Another command for stopping services is the stop command which functions identically to the container stop command. It stops all the containers for the application and keeps the contianers. These containers can later be started with the start or up command.

Composing a Full-stack Application

In this sub-section, we'll be adding a front-end to our notes API and turn it into a complete fullstack application. I won't be explaining any of the Dockerfile.dev files in this sub-section (except the one for the nginx service) as they are identical to some of the others you've already seen in previous sub-sections.
If you've cloned the project code repository, then go inside the fullstack-notes-application directory. Each directory inside the project root contains the code for each services and the corresponding Dockerfile.

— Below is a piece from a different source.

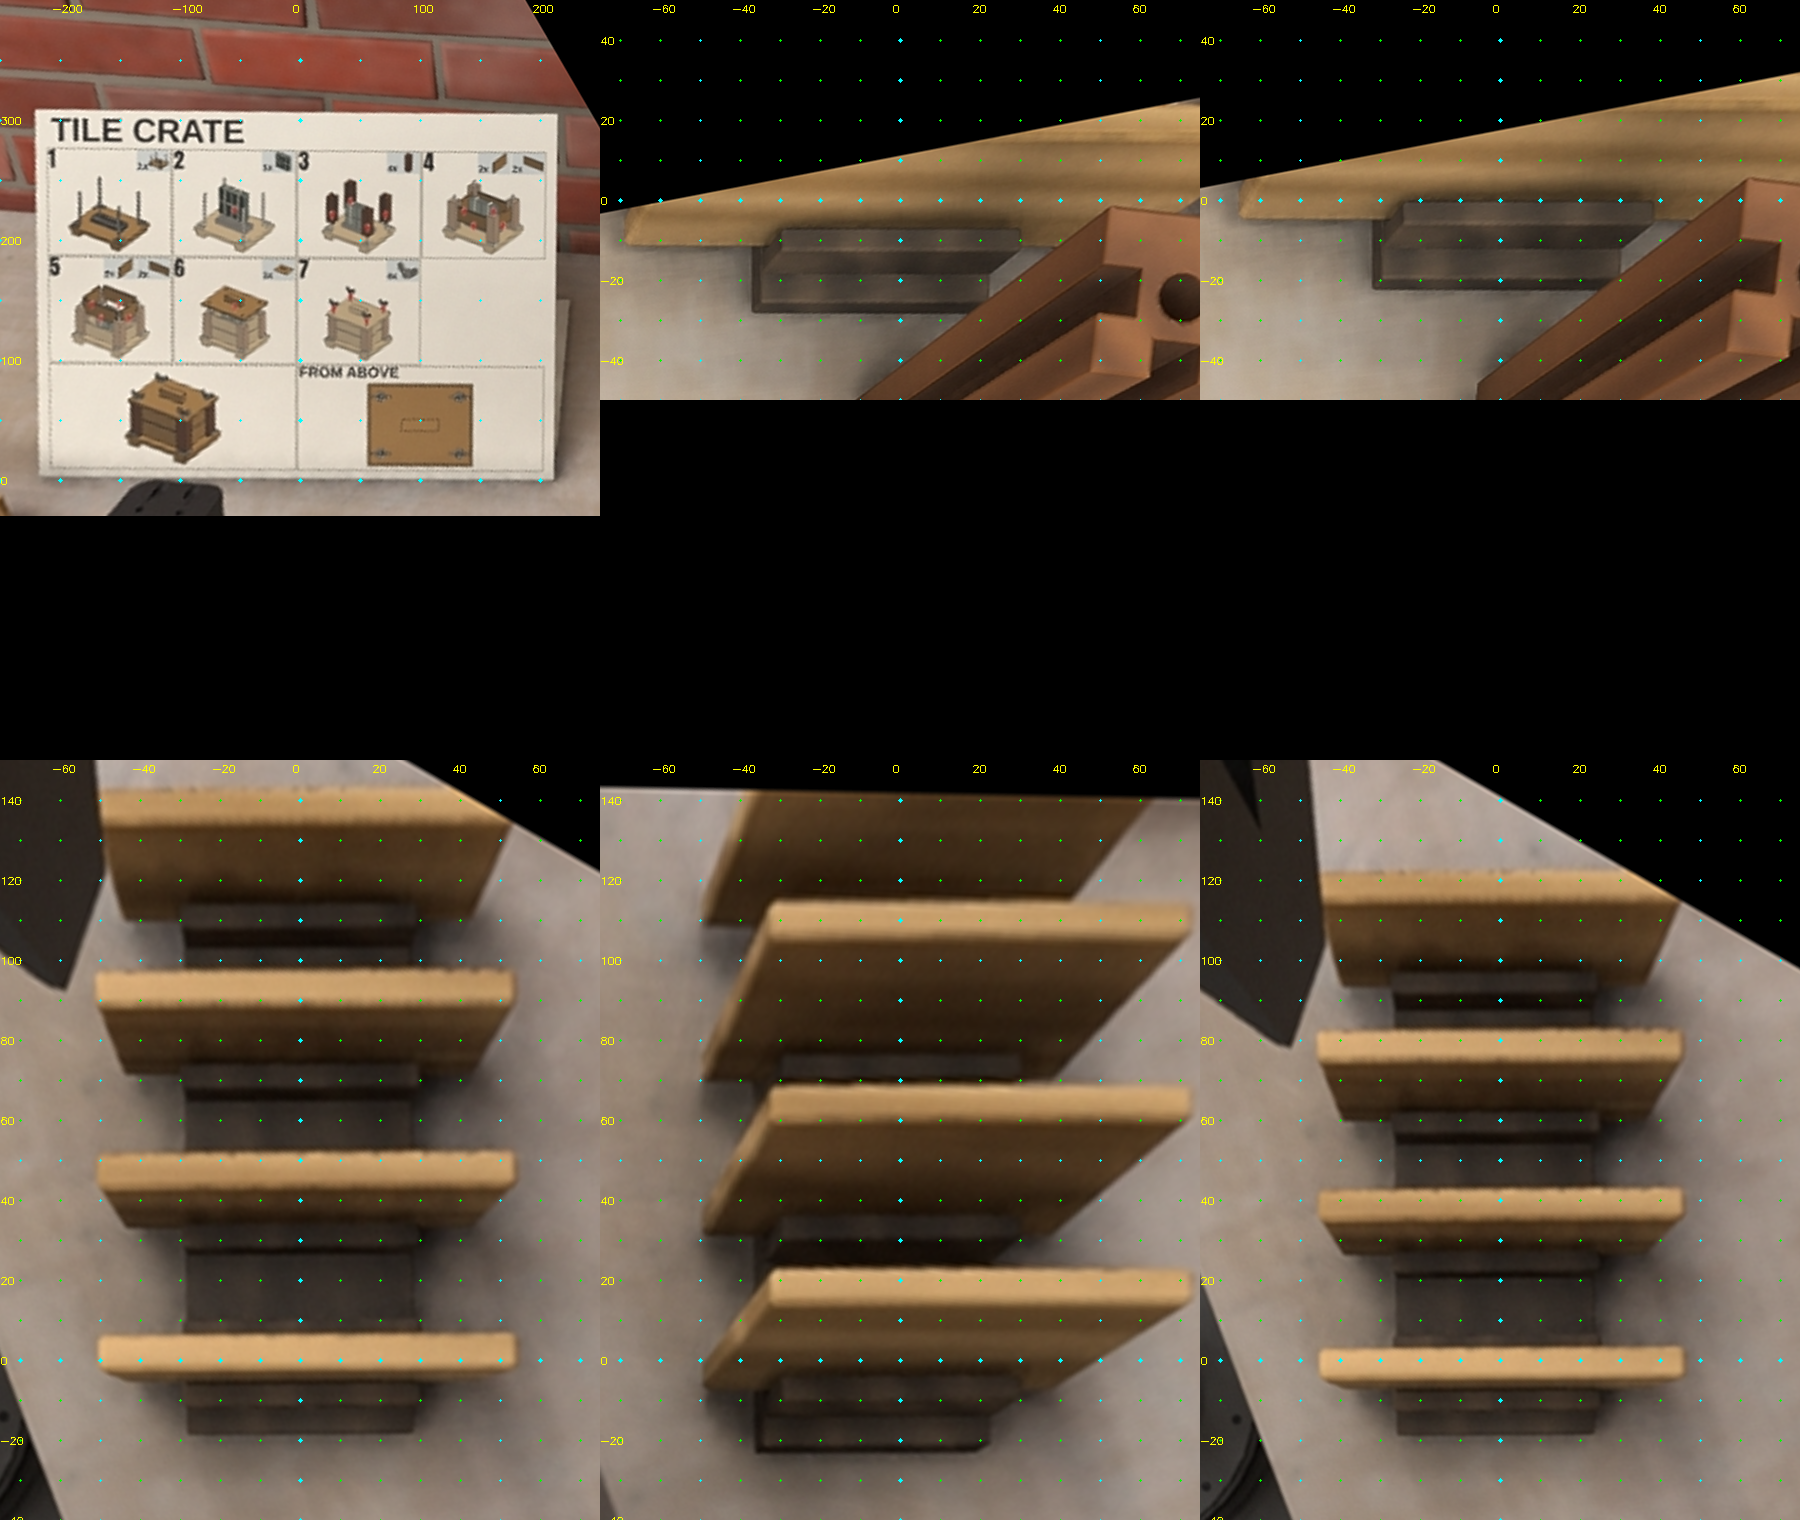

Before we start with the docker-compose.yaml file let's look at a diagram of how the application is going to work:
Instead of accepting requests directly like we previously did, in this application, all the requests will be first received by a NGINX (lets call it router) service. The router will then see if the requested end-point has /api in it. If yes, the router will route the request to the back-end or if not, the router will route the request to the front-end.
The reason behind doing this is that when you run a front-end application it doesn't run inside a container. It runs on the browser, served from a container. As a result, Compose networking doesn't work as expected and the front-end application fails to find the api service.
NGINX on the other hand runs inside a container and can communicate with the different services across the entire application.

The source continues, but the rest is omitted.